Celebrate Dia de Los Muertos, Nov 2

Friday Nov 2, 7pm
Join us as we celebrate Día de Los Muertos (Day of the Dead, but really a Celebration of Life). This bilingual service links our concern for pastoral care and multi-cultural ministry by recalling and commemorating with prayer our faithful departed. We will also create an altar of rich color, beautiful flowers, personal pictures, holy candles, and playful statuary. By holding death communally and lightly, we are able to look beyond the grave to the joy of heaven. Please bring photos or other mementos to share. All are welcome. After the Mass enjoy spiced hot chocolate, cookies and a traditional Mexican pastry, pan de muertos.


In the calendar of The Book of Common Prayer, November 2 is appointed as the Commemoration of All Faithful Departed. In Mexico the is popularly referred to as el Día de los Muertos or “The Day of the Dead”.

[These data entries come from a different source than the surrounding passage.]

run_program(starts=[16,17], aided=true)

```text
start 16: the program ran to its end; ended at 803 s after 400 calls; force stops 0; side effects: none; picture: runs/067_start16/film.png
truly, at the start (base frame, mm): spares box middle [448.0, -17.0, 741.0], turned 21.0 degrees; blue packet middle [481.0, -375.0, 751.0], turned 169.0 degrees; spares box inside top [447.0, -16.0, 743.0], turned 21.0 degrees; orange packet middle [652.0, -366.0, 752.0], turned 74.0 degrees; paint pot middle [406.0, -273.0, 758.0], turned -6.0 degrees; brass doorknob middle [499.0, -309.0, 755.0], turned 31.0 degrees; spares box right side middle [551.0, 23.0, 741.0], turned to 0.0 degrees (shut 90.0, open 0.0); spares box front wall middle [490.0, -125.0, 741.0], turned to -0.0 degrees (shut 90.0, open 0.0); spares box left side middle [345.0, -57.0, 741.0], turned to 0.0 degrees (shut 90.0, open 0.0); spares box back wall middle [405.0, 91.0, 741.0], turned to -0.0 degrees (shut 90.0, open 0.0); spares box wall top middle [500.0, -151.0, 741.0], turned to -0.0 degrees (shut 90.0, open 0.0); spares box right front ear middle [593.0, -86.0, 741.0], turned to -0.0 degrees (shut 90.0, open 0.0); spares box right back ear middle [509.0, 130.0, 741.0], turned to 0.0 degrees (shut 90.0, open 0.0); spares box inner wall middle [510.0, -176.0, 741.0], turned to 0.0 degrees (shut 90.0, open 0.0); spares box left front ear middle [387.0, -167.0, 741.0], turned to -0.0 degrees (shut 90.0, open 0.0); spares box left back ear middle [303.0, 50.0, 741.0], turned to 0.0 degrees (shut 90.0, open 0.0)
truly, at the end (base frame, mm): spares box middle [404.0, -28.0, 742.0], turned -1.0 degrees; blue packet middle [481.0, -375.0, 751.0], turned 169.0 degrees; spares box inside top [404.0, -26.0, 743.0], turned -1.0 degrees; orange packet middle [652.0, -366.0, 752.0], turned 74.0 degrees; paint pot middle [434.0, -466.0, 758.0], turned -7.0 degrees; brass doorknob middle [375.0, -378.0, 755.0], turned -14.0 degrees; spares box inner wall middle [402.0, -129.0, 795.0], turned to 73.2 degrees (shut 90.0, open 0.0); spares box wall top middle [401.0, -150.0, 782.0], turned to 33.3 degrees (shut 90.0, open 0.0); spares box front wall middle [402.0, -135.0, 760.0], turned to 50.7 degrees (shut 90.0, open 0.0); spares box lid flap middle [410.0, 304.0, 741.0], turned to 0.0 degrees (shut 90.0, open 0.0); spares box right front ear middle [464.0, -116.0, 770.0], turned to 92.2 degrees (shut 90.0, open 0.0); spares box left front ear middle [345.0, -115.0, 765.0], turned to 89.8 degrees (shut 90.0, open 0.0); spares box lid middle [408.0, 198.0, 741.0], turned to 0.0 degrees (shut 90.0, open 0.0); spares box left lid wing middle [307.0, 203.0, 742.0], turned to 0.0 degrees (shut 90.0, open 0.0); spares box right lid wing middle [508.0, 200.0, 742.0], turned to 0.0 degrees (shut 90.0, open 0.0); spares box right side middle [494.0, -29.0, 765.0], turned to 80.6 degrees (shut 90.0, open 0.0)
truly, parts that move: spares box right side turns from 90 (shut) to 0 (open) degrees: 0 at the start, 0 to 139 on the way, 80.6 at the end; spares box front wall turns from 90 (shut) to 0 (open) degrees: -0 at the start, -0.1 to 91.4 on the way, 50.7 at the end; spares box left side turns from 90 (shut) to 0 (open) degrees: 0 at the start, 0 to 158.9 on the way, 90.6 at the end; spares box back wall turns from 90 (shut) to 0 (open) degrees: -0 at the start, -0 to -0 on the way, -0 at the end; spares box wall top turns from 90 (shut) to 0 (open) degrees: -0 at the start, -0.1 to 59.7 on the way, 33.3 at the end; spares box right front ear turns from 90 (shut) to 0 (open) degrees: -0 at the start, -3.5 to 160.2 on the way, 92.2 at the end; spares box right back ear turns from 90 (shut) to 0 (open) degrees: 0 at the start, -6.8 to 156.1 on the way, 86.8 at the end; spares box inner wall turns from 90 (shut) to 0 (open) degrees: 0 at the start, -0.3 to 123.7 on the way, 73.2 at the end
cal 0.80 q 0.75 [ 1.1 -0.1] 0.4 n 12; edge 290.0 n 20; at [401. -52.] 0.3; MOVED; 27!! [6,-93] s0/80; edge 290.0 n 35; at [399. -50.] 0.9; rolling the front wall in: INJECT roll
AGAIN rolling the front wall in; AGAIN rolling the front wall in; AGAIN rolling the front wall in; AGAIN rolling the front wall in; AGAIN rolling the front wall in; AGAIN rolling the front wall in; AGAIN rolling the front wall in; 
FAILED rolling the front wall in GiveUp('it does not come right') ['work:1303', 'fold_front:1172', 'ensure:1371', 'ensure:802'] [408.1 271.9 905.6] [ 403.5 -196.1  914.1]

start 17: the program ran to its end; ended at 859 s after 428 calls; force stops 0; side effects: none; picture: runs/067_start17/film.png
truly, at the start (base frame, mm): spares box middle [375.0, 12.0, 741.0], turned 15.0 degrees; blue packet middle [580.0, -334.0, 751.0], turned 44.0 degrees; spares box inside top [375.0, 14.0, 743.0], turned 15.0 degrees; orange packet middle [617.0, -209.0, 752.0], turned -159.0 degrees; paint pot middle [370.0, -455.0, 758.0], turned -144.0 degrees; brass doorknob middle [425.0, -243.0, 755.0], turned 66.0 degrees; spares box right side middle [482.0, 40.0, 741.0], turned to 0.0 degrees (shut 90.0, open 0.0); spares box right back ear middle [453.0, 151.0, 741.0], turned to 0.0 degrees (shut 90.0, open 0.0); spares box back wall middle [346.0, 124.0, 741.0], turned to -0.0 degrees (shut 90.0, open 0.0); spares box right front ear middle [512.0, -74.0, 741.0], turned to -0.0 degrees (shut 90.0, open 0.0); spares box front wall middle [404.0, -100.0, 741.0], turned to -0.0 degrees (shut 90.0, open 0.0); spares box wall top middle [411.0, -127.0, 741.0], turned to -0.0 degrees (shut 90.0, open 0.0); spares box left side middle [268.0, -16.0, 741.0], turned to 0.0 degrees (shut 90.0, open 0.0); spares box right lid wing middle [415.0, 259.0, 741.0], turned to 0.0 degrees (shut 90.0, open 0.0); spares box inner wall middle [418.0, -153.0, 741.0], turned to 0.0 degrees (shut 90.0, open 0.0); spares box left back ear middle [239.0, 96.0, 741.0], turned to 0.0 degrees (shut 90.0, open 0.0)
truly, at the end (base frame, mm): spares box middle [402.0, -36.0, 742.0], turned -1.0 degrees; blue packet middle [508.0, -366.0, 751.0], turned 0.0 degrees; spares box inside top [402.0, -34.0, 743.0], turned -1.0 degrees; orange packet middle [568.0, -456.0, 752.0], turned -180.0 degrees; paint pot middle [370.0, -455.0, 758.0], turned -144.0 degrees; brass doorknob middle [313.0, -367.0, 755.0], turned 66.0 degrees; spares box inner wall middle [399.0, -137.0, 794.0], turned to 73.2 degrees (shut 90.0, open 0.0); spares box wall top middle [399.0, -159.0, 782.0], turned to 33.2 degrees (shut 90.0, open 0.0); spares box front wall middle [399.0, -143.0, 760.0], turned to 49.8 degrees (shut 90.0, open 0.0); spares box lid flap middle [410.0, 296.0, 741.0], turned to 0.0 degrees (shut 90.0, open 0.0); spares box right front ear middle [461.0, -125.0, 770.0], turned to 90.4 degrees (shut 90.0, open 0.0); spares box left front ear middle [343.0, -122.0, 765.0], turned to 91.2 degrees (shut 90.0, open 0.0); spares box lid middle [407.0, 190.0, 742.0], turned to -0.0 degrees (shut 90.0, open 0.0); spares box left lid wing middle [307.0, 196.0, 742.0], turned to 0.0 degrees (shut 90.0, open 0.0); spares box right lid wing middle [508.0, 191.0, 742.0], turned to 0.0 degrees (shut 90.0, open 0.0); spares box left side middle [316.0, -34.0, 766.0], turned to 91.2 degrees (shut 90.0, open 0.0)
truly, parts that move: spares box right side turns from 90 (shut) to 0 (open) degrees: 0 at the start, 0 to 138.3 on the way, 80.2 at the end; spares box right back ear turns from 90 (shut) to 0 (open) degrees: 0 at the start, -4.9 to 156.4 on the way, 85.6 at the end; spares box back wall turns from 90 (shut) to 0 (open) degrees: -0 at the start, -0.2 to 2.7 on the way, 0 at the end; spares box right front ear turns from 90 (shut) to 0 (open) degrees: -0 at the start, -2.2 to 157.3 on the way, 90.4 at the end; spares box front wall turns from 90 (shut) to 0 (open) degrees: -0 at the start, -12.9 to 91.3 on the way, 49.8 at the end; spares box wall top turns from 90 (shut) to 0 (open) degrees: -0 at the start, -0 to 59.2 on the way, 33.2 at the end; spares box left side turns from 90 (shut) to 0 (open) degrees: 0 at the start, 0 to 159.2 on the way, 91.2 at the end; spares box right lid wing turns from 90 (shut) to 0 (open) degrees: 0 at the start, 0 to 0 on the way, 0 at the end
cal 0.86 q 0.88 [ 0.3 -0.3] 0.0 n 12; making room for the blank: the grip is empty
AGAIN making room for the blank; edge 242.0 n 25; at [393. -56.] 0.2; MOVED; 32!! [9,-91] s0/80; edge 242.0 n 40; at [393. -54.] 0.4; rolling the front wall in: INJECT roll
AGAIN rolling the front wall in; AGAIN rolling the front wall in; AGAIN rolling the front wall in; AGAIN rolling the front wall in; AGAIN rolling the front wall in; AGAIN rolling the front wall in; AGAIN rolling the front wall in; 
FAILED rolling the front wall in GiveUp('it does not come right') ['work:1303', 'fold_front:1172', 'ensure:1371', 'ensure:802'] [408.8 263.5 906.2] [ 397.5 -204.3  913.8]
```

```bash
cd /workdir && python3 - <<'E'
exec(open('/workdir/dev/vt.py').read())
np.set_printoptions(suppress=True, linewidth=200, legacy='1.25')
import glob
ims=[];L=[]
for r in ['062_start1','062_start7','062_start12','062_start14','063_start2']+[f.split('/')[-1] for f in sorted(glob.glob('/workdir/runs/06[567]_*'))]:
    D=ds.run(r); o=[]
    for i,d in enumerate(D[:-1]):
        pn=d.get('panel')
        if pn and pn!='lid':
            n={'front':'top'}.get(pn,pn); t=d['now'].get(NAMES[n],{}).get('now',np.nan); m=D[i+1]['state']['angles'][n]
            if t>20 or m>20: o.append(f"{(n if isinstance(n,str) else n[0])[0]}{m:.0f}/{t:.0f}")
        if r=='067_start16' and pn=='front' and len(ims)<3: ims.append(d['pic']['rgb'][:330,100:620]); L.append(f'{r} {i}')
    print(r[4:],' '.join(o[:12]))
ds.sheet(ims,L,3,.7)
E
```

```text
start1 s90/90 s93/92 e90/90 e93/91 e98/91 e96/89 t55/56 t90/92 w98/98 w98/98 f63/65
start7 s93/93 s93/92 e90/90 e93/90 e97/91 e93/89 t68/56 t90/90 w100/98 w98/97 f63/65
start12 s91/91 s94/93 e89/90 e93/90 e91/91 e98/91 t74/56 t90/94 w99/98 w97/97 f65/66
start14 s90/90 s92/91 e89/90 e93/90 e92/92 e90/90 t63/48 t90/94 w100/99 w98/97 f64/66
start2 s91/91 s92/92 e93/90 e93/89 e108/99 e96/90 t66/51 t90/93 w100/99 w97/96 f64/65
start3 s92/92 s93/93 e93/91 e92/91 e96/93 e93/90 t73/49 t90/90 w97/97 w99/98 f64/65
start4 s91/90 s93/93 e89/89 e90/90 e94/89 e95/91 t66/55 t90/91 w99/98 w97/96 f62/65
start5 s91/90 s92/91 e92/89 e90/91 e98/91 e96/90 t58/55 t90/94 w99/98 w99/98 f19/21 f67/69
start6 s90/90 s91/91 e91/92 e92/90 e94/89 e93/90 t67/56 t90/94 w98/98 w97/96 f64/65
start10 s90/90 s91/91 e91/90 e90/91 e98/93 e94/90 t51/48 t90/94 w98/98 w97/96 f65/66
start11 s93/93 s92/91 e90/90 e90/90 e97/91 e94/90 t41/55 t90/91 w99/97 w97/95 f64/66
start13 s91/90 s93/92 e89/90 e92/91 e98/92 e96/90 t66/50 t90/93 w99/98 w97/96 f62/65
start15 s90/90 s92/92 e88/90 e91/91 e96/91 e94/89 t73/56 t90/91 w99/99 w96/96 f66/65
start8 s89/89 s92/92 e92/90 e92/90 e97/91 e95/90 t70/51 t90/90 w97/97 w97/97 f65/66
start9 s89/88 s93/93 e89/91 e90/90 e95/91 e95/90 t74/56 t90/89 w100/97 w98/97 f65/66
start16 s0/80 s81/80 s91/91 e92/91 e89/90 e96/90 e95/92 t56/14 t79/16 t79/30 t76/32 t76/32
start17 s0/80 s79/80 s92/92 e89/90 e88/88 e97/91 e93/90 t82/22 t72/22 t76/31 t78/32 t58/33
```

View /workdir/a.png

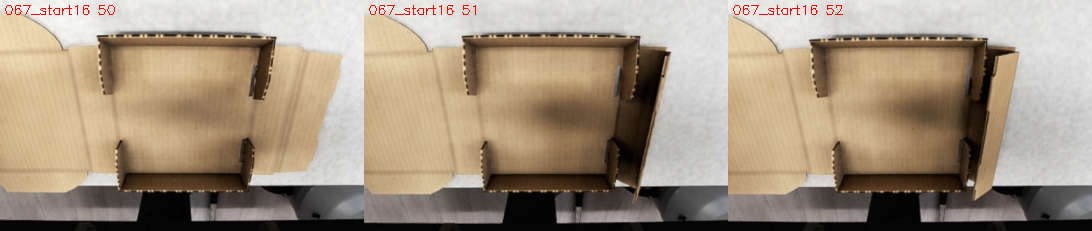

Contrary to what many people north of the border may think, it is not a scary and ghoulish piece of folk religion. It is an example of the meeting of two religions: Christianity and indigenous Mexican beliefs. These beliefs are seen by many historians of religion as forerunners of Christianity. Mexicans, like the ancient Hebrews, believed in one God, here named Teotl, above lesser divinities. In Psalm 82 we read aboutYahweh who “gives judgment in the midst of the gods.” There was also a belief in the soul’s existence after death, not unlike the way the Christian Church believes it as expressed by St. Paul when he exclaimed, “Death, where is your sting?”

In the Creeds of the Church, we confess the oneness of the faithful in the Church in heaven and on earth. Indigenous Mexicans held similar beliefs, and once a year that oneness was celebrated on the Day of the Dead when the distance between the living and the dead was bridged in a joyful celebration that mocked death’s loss of power over life. This belief has a remarkable affinity with the words of St. John Chrysostom in his Easter homily: “Christ is risen, the demons have fallen. Christ is risen and life is made free. Christ is risen and there is none dead in the tomb.”

The Spanish-speaking people of St. Paul’s Cathedral will construct a traditional Altar of the Dead signifying souls’ ascent into heaven, and they will festoon it with traditional adornments. We invite all people at St. Paul’s to bring a memento of their deceased loved one such as a photo, an item connected with a loved one, a small piece of artwork, etc., to place on the Altar of the Dead as we commemorate the Faithful Departed.